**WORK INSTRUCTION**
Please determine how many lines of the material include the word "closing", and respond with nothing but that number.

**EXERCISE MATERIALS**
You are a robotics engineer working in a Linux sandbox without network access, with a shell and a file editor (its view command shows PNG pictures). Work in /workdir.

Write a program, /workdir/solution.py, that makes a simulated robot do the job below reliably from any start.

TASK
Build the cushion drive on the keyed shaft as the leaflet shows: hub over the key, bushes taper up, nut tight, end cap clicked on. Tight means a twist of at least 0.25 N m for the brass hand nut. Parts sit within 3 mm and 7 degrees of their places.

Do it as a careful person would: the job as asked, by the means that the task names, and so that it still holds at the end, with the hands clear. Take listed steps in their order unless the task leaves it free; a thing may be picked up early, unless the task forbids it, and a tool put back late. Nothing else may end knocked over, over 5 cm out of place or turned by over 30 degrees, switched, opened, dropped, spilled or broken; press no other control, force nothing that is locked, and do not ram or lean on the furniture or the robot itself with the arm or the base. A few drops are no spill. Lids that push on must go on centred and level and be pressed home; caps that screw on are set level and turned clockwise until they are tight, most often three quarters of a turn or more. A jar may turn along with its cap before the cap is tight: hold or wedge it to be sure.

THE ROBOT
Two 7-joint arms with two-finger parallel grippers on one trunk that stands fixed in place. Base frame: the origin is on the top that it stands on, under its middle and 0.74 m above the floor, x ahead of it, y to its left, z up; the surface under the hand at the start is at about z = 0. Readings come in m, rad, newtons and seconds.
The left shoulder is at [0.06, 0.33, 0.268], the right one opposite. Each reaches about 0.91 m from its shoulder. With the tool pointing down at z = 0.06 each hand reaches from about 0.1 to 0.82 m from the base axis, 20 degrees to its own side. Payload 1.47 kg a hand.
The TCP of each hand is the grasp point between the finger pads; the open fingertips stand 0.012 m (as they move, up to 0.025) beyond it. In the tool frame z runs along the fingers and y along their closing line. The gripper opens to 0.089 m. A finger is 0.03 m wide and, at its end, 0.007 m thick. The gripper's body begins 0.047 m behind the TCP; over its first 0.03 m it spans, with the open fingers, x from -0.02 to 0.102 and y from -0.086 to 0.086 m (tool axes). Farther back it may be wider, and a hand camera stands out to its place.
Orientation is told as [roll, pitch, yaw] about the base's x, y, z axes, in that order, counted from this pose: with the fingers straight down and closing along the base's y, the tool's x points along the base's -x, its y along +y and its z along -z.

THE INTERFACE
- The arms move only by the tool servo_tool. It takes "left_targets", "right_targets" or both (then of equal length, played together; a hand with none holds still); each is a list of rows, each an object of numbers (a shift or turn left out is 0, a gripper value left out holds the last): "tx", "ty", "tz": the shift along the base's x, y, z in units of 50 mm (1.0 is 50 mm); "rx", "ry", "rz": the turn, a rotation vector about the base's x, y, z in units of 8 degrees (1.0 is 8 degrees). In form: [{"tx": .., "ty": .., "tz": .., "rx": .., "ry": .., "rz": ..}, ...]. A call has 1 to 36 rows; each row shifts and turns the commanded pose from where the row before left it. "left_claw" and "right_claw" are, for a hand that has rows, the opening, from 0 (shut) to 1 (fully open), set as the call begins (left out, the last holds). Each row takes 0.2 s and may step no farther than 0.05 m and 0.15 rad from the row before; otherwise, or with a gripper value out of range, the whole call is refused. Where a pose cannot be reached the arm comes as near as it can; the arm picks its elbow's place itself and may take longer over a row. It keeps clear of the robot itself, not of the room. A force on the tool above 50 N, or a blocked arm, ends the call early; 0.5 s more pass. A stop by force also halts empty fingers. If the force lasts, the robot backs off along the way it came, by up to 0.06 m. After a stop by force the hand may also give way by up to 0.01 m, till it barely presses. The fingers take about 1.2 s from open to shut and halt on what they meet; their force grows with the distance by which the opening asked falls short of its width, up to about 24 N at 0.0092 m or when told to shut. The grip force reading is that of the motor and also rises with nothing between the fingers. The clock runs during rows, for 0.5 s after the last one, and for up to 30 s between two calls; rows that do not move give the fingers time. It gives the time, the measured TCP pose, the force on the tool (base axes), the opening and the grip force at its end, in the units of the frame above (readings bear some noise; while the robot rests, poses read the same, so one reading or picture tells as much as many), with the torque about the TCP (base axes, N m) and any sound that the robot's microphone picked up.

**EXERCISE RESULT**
2